Common Cause has produced a report to show the involvement of the “religious right” in a systematic legal attack on campaign finance restrictions. At the center of the tale is lawyer Jim Bopp and around him are clients with passionate commitments who wish pursue them without financing limitations or disclosure.  Common Cause describes this as a “crusade.”

As a descriptive piece, there is nothing wrong with this report. The activities of Bopp and his clients are presented with reasonable accuracy, as far as one can tell.  But on another level, the report could be read to be making a political point—to imply that the religious right, waging this “crusade” against campaign finance, is exhibiting an unsavory zealotry on regulatory issues like the one some might attribute to its religious commitments. The word “crusade” is not here a throw -away.  It appears in the title of the Report, then again in the Executive Summary, and finally once more in the Conclusion.  It is an imputation to this cause of extremism.

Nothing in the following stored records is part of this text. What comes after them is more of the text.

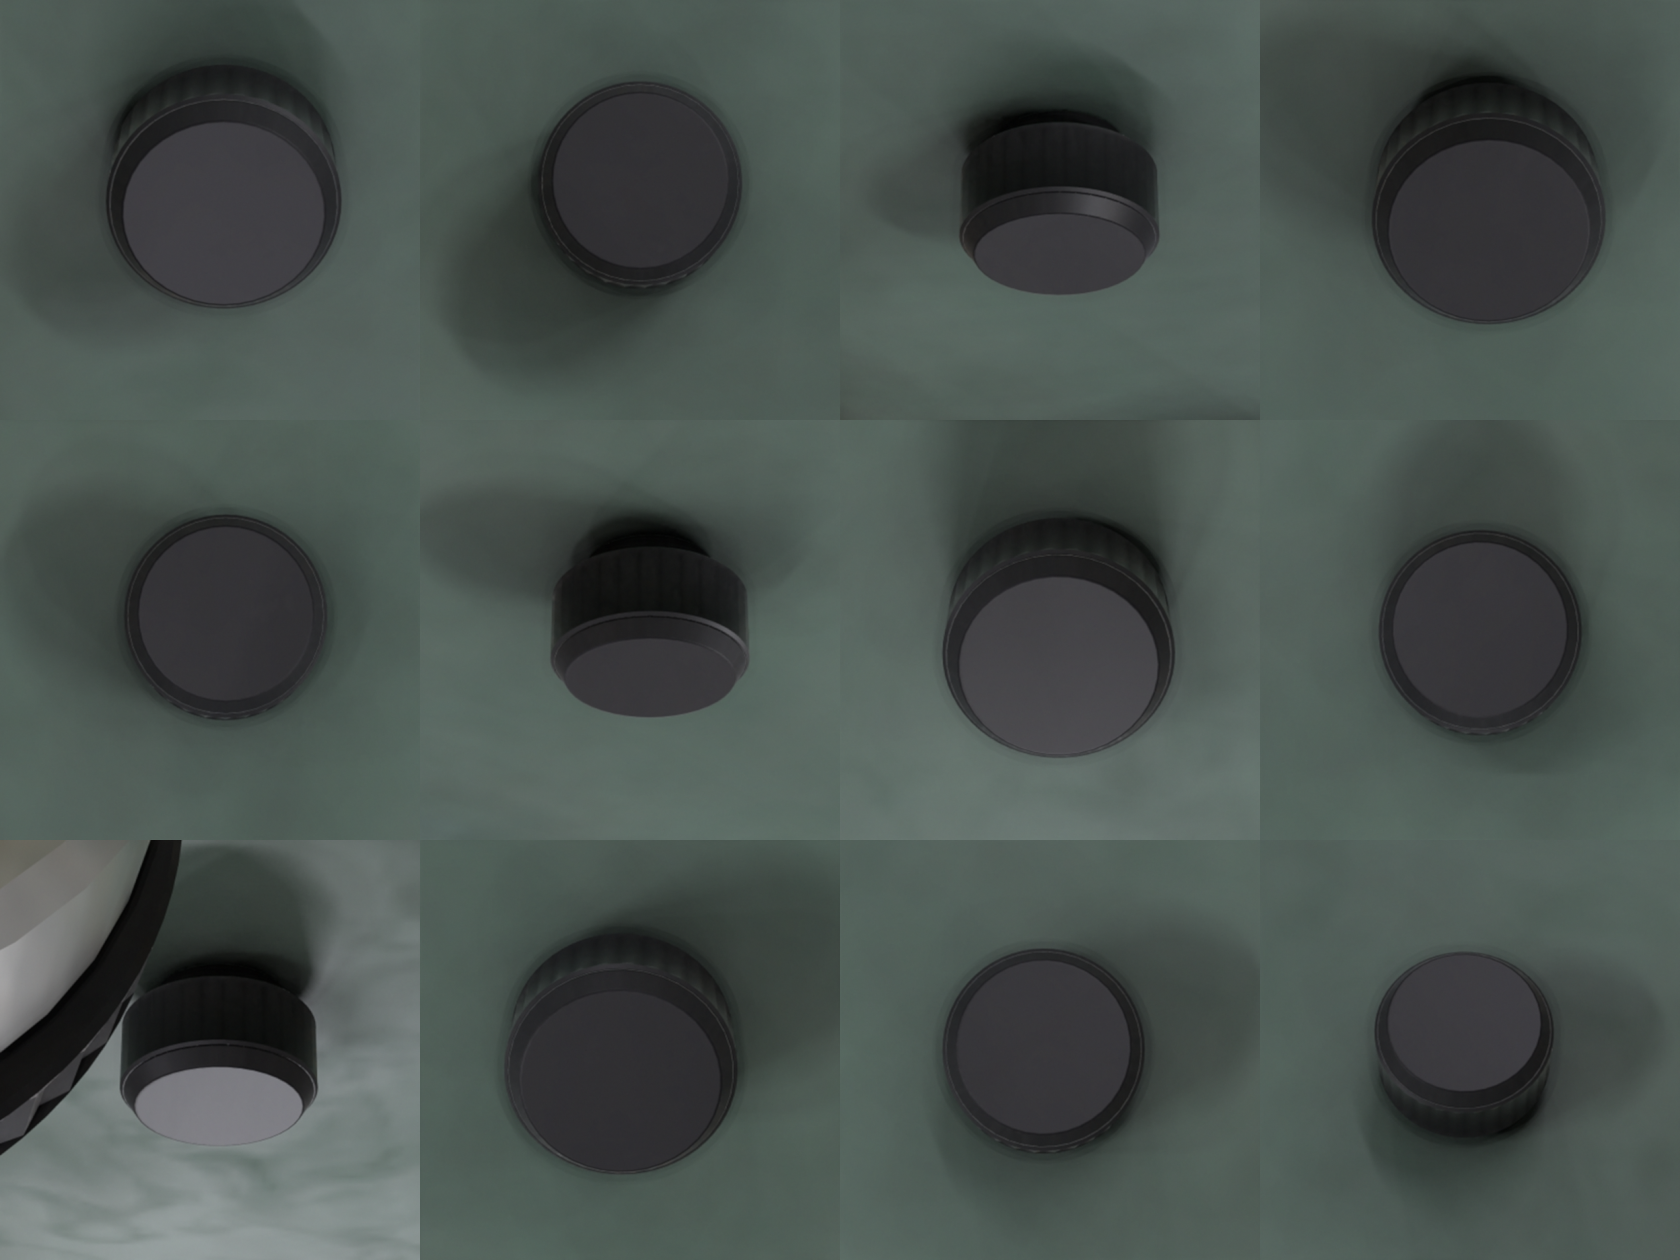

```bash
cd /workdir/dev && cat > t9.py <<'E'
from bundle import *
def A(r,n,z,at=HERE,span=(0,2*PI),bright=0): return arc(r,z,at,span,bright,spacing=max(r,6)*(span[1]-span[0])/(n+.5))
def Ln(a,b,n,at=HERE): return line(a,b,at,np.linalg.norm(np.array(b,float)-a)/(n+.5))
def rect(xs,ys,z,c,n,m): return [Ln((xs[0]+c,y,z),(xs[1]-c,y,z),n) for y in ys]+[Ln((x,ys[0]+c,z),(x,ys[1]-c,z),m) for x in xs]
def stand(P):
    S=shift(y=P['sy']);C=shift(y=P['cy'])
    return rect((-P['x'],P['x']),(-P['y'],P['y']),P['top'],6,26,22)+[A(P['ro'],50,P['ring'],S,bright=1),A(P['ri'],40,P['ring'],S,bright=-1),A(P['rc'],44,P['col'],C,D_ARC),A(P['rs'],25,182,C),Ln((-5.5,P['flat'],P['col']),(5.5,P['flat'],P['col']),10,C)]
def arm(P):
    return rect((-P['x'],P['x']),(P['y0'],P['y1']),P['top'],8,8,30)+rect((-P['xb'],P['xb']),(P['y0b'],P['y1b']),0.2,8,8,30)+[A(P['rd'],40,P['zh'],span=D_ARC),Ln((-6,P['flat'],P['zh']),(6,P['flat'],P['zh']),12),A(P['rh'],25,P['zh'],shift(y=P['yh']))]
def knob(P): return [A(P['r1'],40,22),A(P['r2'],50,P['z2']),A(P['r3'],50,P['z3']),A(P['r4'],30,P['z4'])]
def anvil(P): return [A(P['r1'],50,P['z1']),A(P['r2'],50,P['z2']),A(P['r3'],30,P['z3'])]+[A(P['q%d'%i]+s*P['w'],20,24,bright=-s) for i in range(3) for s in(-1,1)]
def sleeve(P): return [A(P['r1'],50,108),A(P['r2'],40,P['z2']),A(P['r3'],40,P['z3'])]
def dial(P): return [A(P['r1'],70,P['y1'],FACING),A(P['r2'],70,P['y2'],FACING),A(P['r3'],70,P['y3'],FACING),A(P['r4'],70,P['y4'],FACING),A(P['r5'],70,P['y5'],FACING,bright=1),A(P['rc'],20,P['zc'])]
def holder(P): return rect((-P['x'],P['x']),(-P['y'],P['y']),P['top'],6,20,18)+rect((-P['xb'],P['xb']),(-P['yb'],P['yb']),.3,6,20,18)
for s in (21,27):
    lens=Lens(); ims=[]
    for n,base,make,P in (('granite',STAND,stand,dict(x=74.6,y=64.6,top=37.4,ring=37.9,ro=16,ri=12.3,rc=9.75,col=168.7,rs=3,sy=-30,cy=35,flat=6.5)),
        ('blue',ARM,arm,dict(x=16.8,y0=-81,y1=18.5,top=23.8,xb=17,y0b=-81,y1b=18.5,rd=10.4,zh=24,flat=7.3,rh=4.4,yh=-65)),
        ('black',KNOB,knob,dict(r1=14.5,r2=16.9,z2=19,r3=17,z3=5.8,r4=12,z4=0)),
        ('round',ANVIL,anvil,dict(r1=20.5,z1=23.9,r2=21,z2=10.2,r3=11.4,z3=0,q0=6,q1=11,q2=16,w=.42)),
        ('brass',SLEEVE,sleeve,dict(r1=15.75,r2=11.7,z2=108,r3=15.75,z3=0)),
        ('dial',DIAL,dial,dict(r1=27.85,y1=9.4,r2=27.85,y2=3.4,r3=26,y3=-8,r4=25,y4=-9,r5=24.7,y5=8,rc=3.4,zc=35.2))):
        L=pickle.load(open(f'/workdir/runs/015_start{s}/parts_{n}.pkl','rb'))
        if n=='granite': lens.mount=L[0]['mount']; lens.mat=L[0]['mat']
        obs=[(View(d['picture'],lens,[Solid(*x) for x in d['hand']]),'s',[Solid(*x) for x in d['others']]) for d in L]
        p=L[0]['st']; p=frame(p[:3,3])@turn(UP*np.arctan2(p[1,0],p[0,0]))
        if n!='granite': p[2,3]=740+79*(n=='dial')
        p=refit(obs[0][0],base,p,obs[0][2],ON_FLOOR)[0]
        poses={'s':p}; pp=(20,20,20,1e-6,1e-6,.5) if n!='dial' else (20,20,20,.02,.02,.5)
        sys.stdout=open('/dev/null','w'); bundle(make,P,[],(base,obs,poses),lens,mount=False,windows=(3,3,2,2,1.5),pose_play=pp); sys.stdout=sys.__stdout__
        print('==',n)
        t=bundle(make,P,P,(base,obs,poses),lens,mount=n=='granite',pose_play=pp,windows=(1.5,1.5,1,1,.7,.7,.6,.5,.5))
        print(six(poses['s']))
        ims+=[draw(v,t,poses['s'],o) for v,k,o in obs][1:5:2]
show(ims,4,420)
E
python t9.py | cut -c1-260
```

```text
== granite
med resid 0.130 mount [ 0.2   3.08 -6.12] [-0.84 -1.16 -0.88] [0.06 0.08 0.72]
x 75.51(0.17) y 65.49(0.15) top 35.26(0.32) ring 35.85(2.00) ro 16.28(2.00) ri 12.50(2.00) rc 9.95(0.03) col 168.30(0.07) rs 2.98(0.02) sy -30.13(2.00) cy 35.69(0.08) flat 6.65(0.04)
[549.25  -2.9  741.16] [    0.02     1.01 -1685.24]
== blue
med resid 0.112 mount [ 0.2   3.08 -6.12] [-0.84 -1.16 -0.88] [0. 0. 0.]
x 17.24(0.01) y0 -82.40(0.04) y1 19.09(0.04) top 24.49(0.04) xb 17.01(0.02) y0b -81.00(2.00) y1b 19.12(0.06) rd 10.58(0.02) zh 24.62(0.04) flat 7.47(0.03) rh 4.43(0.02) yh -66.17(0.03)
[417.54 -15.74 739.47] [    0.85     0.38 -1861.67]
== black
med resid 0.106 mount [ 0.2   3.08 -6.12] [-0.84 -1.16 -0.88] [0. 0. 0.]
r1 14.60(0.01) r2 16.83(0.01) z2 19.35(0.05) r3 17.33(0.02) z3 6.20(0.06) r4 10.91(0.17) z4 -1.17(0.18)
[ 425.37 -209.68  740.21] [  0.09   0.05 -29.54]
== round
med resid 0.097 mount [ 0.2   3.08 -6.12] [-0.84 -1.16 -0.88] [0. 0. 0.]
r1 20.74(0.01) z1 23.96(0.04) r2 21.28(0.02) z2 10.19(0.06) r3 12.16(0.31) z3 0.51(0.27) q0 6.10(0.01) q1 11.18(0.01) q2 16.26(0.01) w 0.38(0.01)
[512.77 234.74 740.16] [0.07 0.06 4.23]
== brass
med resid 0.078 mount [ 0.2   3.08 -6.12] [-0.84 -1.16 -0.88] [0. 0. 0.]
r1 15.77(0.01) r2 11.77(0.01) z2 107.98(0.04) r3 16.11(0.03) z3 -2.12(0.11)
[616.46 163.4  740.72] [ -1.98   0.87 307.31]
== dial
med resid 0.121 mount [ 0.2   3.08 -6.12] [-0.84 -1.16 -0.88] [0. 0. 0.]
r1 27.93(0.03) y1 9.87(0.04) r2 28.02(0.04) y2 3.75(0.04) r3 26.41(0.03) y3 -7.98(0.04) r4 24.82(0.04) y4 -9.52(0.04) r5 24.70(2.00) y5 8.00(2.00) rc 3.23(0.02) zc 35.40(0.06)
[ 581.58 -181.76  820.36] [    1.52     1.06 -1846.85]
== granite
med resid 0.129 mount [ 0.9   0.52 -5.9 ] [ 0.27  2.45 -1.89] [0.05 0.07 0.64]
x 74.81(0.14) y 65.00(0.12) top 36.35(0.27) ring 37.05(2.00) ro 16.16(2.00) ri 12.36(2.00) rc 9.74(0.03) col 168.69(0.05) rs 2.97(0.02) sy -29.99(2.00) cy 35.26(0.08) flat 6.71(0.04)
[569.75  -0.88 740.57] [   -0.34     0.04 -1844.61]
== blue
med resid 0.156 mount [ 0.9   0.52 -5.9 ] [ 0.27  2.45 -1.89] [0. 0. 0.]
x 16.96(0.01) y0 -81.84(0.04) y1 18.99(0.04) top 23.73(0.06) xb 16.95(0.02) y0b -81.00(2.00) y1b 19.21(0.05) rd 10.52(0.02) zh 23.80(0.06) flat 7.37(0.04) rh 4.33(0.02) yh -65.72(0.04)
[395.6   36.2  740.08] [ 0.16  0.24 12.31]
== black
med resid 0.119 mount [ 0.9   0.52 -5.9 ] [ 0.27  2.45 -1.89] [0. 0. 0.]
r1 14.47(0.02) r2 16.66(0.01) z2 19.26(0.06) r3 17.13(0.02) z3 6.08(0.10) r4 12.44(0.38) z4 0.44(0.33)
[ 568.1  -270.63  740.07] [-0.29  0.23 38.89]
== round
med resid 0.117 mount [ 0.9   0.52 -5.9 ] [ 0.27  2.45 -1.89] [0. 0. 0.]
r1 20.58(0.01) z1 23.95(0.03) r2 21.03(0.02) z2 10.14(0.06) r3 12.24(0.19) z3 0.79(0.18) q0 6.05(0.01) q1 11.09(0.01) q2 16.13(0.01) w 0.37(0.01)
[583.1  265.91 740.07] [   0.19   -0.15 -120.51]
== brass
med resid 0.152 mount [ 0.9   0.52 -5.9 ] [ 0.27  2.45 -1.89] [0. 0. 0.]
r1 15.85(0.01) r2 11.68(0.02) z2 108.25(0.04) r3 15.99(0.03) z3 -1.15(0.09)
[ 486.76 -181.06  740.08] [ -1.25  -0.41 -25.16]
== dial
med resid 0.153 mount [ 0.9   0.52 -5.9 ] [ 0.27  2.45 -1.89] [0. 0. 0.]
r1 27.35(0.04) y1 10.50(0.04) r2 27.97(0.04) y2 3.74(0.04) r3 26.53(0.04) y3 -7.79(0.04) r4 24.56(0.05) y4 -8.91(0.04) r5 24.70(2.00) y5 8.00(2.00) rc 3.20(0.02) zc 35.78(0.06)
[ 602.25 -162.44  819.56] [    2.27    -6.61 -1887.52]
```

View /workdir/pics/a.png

This is typical of an unfortunate certain line of argument that would judge the merits of a reform position by the politics of the proponent. It is also selective in its choice of targets. The “religious right” is not alone in resisting campaign finance restrictions, both limits and disclosure, as obstacles to the pursuit of a program they believe to have paramount political, moral or social importance. This can be true of crusades on the left and the right, and also of those “crusades” that are secular in character but conducted in a crusading spirit.

Professor Larry Lessig, for example, has undertaken what has been described elsewhere as a “crusade,” this time in favor of restrictions on money and politics: “Lessig’s crusade against money in politics,” Evan Osnos of The New Yorker has written, can be traced back to 1998….”   Osnos is writing about Lessig’s choice to employ an avenue of unlimited spending —a Super PAC—that he aims to close to all others. Precisely because, as he sees it, desperate times call for desperate measures, he is willing to live with what he calls the “irony” of exploiting the fruits of deregulation in order to re-regulate. His is a higher purpose, and he appeals to it in justifying this strategy.

And along the way, as result of his difficult experience, he has concluded that even disclosure is a mixed blessing.  Like those in the “religious right” described by Common Cause, he has come to believe that public reporting can expose donors to harassment:

(T) ransparency has its costs: [MAYDAY) committed to full transparency about its donors (over $200). That commitment was costly. Because our large contributors were known, it was easier for at least one powerful incumbent to leverage his power against our contributors.

Unlike the organizations in the Common Cause report, Professor Lessig has committed to the transparency about which he has these reservations. But he takes the “religious right’s” point about disclosure’s costs.

So while Larry Lessig’s goals are entirely opposed to those of Jim Bopp and his clients, their positions are comparable: in each case, these crusaders care about a political objective that they take to be hindered by financing restrictions, and in each case, they wish to clear those restrictions away in working toward that objective.  Beyond their ideological differences, each is worried about the costs of regulation—like the risks of disclosure.

Common Cause may not have intended its report as an argument for regulation that is based on the politics of those opposing it. But if that is the case it wishes to make, it is not a thoughtful contribution to the debate and not a model to follow.